Labiaplasty Confidentiality

Labiaplasty or Vaginoplasty Can Be the Most Important Decision You’ll Make . . . Should You Be Concerned about Confidentiality?

You’ve searched the internet for labiaplasty and find social web sites touting patients who’ve supposedly had a FCGS procedure, or to ask generalized questions that can be answered by a surgeon.  But, is this really a good idea?

Reviewed by Bernard Stern, M.D., FACS
November 18, 2016

Everything you read or say on the Internet is true, right?  Hmm . . . perhaps not . . . not unless the site has been reviewed by a verifiable, auditing organization like HON like this site is.  Even worse, the comments you make on these social web sites could even come back to haunt you or cost you friends, family or even your job.  Every day, you hear about some person who has gotten into trouble because of confidential information they’ve posted about themselves in full public view.  Employers are constantly on the lookout for employee comments indicating behavior, as are law firms and authoritative government agencies about personal information one voluntarily posts for public viewing.  Big brother really IS watching, now more than ever and privacy is a real concern today.

Furthermore, and even more frightening . . . is that when you post questions to these non-private web sites seeking information about a medical procedure, or wish to comment about a surgeon’s capabilities . . . do you really want the world to read that you had a surgery done on your private parts?  Fact is, the majority of these web sites have Terms of Usage conditions and requirements that state your submissions and your personal information, are NOT treated with any degree of confidentiality and you are bound by usage terms that your comments are non-confidential and are publicly available for anyone to view.  Simply said, you waive any rights of privacy.

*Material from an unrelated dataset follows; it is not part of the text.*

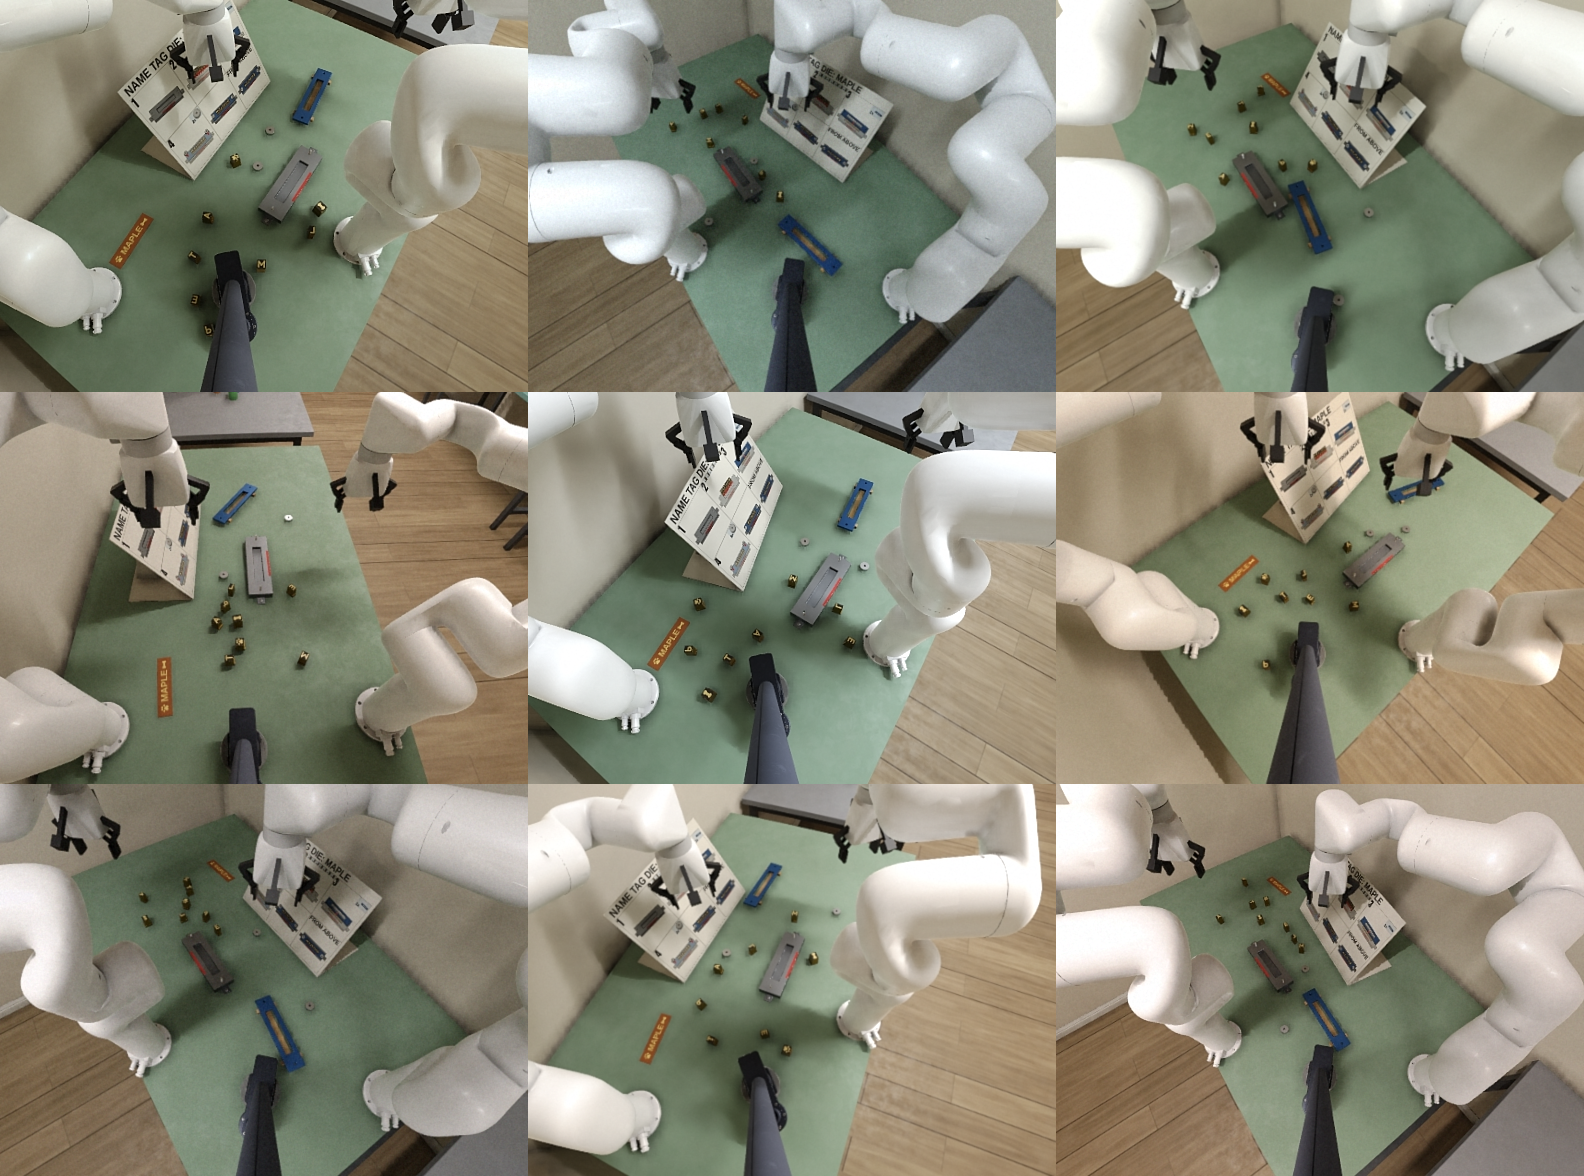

And does what these people say really have any useful value?  Perhaps a small amount concerning such things about how long the procedure took, and/or if they experienced pain, etc.  Because these are consumers who largely have NO understanding or knowledge of what constitutes a good surgery, versus a not-so-good surgery or anything in between.  Yes, they might offer advice on the surgeon’s office décor, or the staff, but other than that the vast majority of what you read is irrelevant.

Some of these social media “referral” sites allow consumers to ask questions about labiaplasty and vaginoplasty for any surgeon who wishes to provide an answer.  Yet, Medical Boards generally frown on surgeons offering diagnoses without actually performing a detailed evaluation, either in person or on the telephone, and few good surgeons are going to make a comprehensive medical assessment of your specific problem without first seeing you or doing a detailed medical evaluation—not unless they wish to possibly be involved in a malpractice suit or risk a Medical Board complaint being filed against them.

Okay, so what’s wrong with these testimonials and referrals?

Nothing, if one wishes to have knowledge about their genitals exposed to a global audience that can include friends, former/current boyfriends, current and perspective employers, moms, dads, brothers, aunts, uncles, sisters and more.  Ironically, most of the time people who’ve had a cosmetic surgery procedure generally will NOT publicly volunteer information that they had any “work” done.  Let alone work done down there.  Yet, everyday some uninformed prospective patient reads someone else’s comments from undocumented sources, about things that have little relevance to another person’s medical case.

Additionally, just how much value do these broad-statement, unsubstantiated diagnoses, and testimonials have?  The reality is that they are limited in value, because most of what you read is far too general, other than to point you to some surgeon who might have little to no experience in these delicate procedures.  And, while this surgeon may have done a handful of procedures in the last year without complications . . . you could be the patient that has a bad procedure, because of lack of experience, thereby ruining your life.

What really matters, is that the surgeon is trained, experienced and qualified—they’ve performed lots of these procedures.  Most surgeons don’t have the proper training or experience necessary, but those found on this web portal are, because we reject more surgeons than we accept for inclusion.  Even further, participates in surgical and preceptorship training programs with the most respected guru’s in medicine today, something no one else does, assuring that the surgeon you pick DOES have proper training from an expert so your outcome will be good.

Or . . . you can simply post a question on line at a social media web site and hear about how wonderful the doctors’ offices looked or the décor . . . and take the advice of someone you don’t even know.